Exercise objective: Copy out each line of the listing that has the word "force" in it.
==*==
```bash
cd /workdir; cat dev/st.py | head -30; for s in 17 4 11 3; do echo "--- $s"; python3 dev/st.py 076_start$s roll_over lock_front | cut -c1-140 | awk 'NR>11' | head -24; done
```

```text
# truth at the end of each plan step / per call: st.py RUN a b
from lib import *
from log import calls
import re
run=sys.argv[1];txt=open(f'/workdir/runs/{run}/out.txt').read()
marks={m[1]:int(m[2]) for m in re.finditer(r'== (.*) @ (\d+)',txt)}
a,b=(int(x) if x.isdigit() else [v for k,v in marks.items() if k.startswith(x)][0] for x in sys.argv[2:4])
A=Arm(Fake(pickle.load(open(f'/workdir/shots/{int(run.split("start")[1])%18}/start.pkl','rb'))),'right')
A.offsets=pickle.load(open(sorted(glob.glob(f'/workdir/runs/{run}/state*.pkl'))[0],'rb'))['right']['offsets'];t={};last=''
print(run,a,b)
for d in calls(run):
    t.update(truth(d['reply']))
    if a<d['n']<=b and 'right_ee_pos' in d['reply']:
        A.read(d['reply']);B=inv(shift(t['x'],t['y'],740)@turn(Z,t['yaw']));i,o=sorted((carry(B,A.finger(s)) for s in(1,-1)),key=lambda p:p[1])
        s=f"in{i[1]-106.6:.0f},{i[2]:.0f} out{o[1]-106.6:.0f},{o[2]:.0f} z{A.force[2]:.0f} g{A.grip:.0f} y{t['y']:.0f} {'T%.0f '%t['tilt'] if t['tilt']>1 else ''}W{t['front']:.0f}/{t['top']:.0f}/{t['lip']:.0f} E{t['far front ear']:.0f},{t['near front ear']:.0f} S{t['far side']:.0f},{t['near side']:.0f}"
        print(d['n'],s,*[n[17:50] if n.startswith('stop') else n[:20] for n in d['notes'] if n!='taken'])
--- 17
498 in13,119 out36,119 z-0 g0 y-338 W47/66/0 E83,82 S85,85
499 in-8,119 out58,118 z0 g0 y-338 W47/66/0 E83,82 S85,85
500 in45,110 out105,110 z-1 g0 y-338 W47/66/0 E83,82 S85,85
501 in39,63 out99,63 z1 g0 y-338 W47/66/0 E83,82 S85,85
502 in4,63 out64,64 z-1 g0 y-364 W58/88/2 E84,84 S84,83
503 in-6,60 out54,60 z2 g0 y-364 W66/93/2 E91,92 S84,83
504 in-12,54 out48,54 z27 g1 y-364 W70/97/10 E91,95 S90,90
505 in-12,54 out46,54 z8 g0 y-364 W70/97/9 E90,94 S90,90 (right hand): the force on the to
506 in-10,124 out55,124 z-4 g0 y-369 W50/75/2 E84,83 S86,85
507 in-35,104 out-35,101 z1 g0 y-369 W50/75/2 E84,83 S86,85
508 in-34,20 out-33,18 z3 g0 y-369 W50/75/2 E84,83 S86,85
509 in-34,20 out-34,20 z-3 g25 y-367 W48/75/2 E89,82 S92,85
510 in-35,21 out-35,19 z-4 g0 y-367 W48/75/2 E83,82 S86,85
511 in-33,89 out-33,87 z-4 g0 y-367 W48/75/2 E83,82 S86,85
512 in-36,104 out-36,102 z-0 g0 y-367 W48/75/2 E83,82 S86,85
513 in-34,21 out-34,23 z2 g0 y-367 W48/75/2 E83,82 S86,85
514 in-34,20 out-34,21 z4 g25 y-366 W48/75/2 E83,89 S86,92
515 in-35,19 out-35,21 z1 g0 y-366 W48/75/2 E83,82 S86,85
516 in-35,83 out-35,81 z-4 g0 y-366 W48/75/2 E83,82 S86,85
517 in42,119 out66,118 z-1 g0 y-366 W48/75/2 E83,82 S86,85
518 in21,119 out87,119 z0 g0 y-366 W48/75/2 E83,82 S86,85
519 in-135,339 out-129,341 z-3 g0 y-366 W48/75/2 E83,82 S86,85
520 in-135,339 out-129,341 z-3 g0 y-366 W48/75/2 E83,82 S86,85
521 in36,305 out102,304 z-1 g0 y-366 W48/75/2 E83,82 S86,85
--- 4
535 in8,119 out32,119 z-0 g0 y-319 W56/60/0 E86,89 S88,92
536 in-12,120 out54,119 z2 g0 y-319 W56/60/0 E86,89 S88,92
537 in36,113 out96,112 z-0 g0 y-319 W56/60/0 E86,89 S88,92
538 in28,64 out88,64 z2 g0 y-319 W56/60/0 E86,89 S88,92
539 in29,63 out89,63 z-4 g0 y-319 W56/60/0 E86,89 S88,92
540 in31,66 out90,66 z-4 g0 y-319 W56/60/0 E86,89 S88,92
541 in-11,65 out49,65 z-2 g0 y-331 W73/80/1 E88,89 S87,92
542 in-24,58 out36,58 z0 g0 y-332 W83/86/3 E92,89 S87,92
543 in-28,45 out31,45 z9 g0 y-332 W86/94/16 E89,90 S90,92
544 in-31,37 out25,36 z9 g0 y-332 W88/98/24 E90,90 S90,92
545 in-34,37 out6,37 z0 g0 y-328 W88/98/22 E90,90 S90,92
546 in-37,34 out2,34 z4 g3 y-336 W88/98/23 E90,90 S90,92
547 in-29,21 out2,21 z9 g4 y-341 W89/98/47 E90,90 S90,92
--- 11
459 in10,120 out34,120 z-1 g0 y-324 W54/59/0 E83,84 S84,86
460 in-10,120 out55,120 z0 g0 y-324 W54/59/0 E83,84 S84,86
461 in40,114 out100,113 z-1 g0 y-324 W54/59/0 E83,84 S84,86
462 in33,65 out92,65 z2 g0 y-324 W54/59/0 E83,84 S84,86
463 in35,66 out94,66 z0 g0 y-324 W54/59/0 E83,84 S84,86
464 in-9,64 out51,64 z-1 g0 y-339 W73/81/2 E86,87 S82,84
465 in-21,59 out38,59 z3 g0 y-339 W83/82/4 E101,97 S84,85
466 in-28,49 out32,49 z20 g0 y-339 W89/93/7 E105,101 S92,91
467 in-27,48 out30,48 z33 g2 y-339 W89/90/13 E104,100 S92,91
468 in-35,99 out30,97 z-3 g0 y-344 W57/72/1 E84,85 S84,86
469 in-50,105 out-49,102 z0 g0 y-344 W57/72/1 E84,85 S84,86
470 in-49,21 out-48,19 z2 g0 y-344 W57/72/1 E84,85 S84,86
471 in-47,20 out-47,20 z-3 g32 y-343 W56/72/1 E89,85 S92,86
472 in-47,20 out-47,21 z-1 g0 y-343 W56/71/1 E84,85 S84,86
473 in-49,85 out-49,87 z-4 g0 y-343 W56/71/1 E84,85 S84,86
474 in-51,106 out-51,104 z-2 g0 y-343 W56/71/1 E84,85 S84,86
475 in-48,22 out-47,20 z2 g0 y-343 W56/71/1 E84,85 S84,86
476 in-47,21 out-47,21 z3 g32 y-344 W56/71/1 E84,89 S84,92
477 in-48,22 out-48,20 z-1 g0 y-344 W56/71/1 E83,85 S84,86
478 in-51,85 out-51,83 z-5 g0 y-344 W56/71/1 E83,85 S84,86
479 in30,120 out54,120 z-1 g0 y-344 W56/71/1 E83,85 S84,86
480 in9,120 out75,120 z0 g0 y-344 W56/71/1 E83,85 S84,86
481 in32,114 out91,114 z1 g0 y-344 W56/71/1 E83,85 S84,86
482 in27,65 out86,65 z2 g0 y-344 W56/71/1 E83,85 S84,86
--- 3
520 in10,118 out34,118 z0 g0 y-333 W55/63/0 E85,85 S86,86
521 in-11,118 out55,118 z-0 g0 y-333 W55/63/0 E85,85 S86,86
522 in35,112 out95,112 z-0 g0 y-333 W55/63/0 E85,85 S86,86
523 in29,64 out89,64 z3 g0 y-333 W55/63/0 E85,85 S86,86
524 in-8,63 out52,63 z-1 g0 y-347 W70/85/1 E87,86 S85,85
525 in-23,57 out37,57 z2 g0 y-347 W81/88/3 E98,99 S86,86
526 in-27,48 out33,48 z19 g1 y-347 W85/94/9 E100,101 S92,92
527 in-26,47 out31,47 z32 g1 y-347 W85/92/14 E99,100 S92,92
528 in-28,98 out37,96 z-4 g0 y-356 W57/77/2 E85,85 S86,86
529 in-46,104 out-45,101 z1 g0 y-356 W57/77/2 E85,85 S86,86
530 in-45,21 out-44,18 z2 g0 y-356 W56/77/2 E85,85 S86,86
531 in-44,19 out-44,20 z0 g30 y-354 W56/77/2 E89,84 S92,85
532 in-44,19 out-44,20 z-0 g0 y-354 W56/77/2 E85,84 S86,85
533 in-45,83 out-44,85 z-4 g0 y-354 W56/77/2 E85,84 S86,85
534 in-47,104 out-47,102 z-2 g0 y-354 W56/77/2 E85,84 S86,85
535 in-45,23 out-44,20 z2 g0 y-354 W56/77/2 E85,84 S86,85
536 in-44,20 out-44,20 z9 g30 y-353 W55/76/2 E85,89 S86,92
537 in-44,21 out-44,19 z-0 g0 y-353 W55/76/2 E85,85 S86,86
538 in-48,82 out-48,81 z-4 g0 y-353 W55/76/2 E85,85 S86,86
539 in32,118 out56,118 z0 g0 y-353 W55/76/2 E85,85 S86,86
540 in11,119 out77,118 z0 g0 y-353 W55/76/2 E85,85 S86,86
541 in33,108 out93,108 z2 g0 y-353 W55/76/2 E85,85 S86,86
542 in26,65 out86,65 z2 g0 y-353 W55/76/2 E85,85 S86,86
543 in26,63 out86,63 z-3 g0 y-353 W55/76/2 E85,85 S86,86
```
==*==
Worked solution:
        s=f"in{i[1]-106.6:.0f},{i[2]:.0f} out{o[1]-106.6:.0f},{o[2]:.0f} z{A.force[2]:.0f} g{A.grip:.0f} y{t['y']:.0f} {'T%.0f '%t['tilt'] if t['tilt']>1 else ''}W{t['front']:.0f}/{t['top']:.0f}/{t['lip']:.0f} E{t['far front ear']:.0f},{t['near front ear']:.0f} S{t['far side']:.0f},{t['near side']:.0f}"
505 in-12,54 out46,54 z8 g0 y-364 W70/97/9 E90,94 S90,90 (right hand): the force on the to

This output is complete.